Many of Yglesias’s subsequent novels would also draw heavily from his own life experiences. Yglesias wrote The Work Is Innocent (1976), a novel that candidly examines the pressures of youthful literary success, in his early twenties. Hot Properties (1986) follows the up-and-down fortunes of young literary upstarts drawn to New York’s entertainment and media worlds. In 1977, Yglesias married artist Margaret Joskow and the couple had two sons: Matthew, now a renowned political pundit and blogger, and Nicholas, a science-fiction writer. Yglesias’s experiences as a parent in Manhattan would help shape Only Children (1988), a novel about wealthy and ambitious new parents in the city. Margaret would later battle cancer, which she died from in 2004. Yglesias chronicled their relationship in the loving, honest, and unsparing A Happy Marriage (2009).

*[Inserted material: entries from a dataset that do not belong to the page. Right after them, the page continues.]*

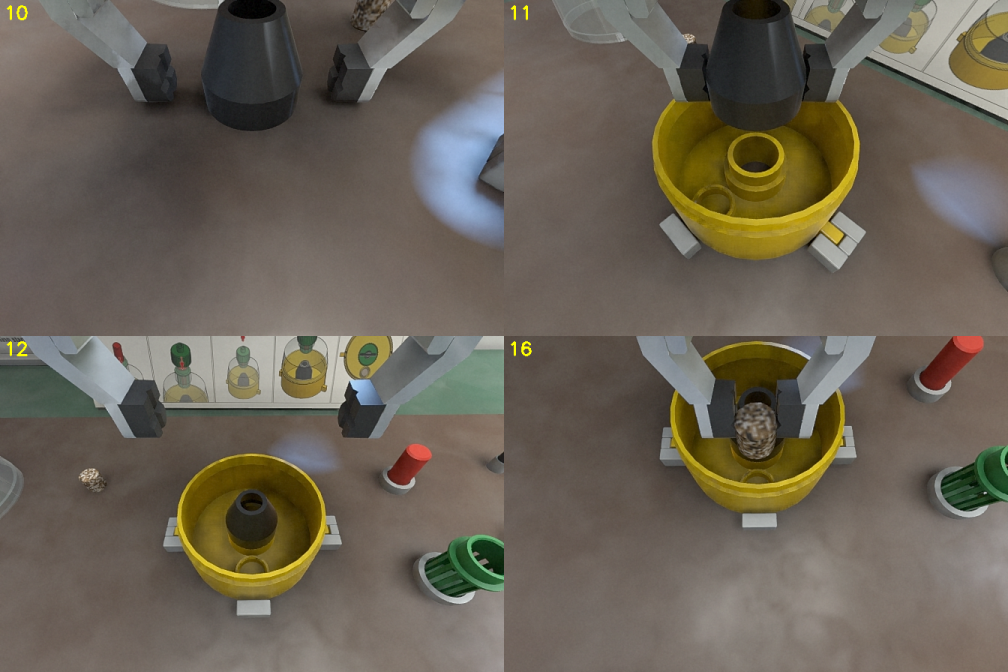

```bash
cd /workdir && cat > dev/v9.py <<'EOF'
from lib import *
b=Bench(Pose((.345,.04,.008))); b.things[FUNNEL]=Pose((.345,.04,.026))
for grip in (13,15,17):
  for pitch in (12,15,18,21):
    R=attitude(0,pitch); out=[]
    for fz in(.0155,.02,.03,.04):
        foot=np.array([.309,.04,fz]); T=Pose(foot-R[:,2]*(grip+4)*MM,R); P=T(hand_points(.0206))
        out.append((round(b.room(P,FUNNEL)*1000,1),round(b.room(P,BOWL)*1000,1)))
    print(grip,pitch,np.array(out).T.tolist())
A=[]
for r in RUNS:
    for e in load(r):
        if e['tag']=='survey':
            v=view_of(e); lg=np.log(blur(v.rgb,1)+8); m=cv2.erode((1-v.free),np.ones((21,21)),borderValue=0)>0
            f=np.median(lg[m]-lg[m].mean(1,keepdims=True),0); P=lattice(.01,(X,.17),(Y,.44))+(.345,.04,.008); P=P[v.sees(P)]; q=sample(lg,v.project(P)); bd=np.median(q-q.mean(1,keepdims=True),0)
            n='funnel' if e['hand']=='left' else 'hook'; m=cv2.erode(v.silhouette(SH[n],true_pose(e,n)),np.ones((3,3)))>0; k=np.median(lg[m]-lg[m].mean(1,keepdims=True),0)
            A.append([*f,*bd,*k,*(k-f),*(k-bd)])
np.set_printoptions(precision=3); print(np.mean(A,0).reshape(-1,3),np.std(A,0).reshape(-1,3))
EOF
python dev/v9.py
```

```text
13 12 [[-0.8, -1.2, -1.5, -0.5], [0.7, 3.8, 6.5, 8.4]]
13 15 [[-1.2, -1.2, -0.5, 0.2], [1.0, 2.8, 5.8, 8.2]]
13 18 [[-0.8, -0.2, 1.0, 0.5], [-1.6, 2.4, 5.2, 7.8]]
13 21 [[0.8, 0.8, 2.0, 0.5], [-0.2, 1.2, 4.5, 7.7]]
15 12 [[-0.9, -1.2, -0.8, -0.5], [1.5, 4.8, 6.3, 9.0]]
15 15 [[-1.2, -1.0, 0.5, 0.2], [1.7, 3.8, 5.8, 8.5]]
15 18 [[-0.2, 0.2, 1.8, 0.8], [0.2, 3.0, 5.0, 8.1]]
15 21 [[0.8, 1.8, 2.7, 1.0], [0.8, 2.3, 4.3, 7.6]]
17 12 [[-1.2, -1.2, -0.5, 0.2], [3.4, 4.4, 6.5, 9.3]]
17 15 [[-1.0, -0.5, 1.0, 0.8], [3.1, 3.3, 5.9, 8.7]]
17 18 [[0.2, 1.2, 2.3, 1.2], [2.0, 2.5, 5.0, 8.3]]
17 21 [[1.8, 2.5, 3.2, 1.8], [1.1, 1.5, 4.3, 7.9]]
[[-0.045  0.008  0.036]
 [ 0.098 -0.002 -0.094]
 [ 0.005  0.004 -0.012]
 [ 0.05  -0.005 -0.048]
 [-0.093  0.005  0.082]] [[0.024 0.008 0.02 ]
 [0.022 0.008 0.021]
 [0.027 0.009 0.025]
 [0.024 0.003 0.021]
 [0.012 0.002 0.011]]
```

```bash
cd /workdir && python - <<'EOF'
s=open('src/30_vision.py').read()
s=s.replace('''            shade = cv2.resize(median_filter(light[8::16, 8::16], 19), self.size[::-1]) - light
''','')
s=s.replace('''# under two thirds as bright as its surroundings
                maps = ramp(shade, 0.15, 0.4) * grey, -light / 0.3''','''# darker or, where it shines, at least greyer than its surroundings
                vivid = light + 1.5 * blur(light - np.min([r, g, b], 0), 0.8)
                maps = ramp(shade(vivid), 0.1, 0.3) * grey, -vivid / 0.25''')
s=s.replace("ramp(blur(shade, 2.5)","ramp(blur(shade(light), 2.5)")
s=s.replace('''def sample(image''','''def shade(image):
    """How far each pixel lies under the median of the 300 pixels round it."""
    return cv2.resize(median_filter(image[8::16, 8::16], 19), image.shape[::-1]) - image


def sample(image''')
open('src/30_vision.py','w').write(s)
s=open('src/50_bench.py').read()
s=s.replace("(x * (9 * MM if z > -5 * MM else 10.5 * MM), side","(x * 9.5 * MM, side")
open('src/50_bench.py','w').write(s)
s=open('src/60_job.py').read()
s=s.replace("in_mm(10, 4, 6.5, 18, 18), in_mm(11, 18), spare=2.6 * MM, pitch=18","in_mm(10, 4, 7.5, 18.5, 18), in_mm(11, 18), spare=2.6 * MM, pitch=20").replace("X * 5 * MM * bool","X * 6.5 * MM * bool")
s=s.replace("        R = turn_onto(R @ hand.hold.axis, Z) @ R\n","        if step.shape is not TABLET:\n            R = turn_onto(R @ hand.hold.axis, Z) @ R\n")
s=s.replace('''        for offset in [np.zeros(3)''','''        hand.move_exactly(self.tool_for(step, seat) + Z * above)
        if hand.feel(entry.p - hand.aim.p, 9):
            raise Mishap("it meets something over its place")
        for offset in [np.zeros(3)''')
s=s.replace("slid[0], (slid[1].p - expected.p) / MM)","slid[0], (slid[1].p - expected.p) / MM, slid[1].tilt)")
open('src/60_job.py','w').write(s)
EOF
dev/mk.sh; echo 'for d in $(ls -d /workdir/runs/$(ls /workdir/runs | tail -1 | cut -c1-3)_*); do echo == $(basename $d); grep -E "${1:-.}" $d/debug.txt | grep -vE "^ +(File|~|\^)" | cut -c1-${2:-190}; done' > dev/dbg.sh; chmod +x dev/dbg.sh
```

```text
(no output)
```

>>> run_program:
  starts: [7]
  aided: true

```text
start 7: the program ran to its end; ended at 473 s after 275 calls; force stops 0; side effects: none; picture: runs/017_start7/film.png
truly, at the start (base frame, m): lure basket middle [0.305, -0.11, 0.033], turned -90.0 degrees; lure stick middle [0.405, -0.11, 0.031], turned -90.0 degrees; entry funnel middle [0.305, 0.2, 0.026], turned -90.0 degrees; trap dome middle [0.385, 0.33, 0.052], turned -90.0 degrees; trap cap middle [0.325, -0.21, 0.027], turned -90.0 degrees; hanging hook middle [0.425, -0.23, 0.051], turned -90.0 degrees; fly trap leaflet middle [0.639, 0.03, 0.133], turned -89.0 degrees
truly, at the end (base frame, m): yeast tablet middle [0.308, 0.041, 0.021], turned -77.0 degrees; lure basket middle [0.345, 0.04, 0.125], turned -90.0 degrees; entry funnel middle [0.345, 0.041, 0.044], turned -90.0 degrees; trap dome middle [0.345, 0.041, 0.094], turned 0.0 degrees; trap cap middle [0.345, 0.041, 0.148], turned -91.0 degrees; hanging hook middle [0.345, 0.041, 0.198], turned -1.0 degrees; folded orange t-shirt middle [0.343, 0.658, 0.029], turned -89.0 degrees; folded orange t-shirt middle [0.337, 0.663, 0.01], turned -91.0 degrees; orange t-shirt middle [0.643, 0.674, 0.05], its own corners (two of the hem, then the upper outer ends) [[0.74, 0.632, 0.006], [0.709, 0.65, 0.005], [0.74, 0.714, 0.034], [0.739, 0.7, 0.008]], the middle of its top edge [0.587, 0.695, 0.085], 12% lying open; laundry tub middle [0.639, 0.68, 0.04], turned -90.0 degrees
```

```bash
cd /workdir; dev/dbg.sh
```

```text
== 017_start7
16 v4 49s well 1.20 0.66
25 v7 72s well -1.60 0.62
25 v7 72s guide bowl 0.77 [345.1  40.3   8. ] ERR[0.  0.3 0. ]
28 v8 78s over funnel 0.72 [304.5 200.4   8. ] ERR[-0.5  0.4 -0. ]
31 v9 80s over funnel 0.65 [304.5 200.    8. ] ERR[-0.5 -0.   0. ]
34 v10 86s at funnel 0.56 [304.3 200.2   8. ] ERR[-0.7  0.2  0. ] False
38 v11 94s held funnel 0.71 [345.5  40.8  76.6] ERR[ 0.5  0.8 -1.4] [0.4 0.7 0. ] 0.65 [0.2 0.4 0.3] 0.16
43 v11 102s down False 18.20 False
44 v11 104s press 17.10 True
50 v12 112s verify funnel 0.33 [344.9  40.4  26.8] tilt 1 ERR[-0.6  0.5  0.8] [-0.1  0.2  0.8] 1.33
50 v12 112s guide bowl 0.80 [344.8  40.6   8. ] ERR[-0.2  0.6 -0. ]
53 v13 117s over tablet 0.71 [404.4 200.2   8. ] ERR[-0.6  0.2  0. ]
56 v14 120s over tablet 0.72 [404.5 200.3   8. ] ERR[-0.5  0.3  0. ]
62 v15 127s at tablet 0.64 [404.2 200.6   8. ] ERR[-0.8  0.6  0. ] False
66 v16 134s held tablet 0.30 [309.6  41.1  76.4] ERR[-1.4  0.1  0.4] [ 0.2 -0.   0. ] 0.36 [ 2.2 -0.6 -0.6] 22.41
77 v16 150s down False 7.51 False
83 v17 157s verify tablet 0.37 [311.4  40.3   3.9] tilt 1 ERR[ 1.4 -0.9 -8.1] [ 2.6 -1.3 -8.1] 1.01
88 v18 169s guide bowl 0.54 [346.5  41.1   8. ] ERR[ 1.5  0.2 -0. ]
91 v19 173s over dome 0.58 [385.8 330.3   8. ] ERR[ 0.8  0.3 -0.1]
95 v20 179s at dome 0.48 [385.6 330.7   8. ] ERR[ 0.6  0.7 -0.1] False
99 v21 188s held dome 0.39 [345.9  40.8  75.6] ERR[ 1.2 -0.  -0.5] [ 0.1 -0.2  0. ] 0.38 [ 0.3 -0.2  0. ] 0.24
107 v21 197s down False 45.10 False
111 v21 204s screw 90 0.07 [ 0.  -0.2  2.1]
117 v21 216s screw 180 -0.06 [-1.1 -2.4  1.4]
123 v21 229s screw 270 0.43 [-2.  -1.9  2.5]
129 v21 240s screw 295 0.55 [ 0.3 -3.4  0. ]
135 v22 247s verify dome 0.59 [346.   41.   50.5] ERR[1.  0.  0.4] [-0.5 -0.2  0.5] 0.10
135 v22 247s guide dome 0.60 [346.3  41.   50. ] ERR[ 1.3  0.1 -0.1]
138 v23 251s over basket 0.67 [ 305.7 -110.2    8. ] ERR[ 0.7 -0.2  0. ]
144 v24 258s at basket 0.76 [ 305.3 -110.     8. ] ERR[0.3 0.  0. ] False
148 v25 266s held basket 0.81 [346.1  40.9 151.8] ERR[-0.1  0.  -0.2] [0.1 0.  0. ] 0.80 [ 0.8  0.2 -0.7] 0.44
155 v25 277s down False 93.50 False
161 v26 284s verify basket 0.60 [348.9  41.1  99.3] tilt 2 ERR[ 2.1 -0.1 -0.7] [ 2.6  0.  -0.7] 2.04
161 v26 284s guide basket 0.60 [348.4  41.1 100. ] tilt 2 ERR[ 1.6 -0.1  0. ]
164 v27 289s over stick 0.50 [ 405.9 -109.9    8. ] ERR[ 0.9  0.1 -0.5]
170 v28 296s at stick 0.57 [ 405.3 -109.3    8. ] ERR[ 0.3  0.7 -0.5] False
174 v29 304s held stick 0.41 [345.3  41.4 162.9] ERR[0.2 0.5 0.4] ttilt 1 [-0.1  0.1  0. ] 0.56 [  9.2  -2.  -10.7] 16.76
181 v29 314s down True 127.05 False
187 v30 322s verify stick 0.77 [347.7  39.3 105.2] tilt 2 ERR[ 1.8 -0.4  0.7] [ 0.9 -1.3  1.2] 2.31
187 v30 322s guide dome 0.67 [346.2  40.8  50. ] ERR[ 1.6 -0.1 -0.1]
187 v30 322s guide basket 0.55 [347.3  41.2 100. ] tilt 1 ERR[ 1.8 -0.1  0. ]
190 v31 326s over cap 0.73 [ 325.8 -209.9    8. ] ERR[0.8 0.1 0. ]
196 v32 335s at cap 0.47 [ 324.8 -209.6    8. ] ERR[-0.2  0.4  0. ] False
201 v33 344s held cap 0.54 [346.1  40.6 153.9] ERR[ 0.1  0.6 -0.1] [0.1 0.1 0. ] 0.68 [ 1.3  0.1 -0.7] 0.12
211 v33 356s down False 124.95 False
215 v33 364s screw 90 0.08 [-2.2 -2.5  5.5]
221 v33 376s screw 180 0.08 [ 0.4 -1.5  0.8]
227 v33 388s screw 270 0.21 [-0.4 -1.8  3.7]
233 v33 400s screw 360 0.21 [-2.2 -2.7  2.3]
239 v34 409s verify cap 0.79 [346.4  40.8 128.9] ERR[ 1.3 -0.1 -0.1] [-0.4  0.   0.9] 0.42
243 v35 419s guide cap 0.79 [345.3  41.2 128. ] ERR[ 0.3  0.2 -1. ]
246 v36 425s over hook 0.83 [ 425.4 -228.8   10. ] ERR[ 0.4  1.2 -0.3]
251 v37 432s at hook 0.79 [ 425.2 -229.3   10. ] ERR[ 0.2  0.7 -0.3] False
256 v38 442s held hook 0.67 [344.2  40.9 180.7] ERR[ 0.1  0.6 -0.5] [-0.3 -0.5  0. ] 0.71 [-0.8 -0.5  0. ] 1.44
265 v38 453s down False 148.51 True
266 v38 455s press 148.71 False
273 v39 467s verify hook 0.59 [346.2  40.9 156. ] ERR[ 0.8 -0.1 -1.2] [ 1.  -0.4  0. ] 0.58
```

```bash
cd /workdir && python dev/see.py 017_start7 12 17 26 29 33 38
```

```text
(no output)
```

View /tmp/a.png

After marrying Joskow, Ylgesias took nearly a decade away from writing novels to dedicate himself to family life. During this break from book-writing, Yglesias began producing screenplays. He would eventually have great success adapting his novel Fearless (1992), a story of trauma and recovery, into a critically acclaimed motion picture starring Jeff Bridges and Rosie Perez. Other notable screenplays and adaptations include From Hell , Les Misérables , and Death and the Maiden . He has collaborated with such directors as Roman Polanski and the Hughes brothers.
A lifelong New Yorker, Yglesias’s eye for city life—ambition, privilege, class struggle, and the clash of cultures—informs much of his work. Psychiatrists and psychoanalysts are often primary characters in Yglesias’s narratives, and titles such as The Murderer Next Door (1991) and Dr. Neruda’s Cure for Evil (1998) draw heavily on the intellectual traditions of psychology.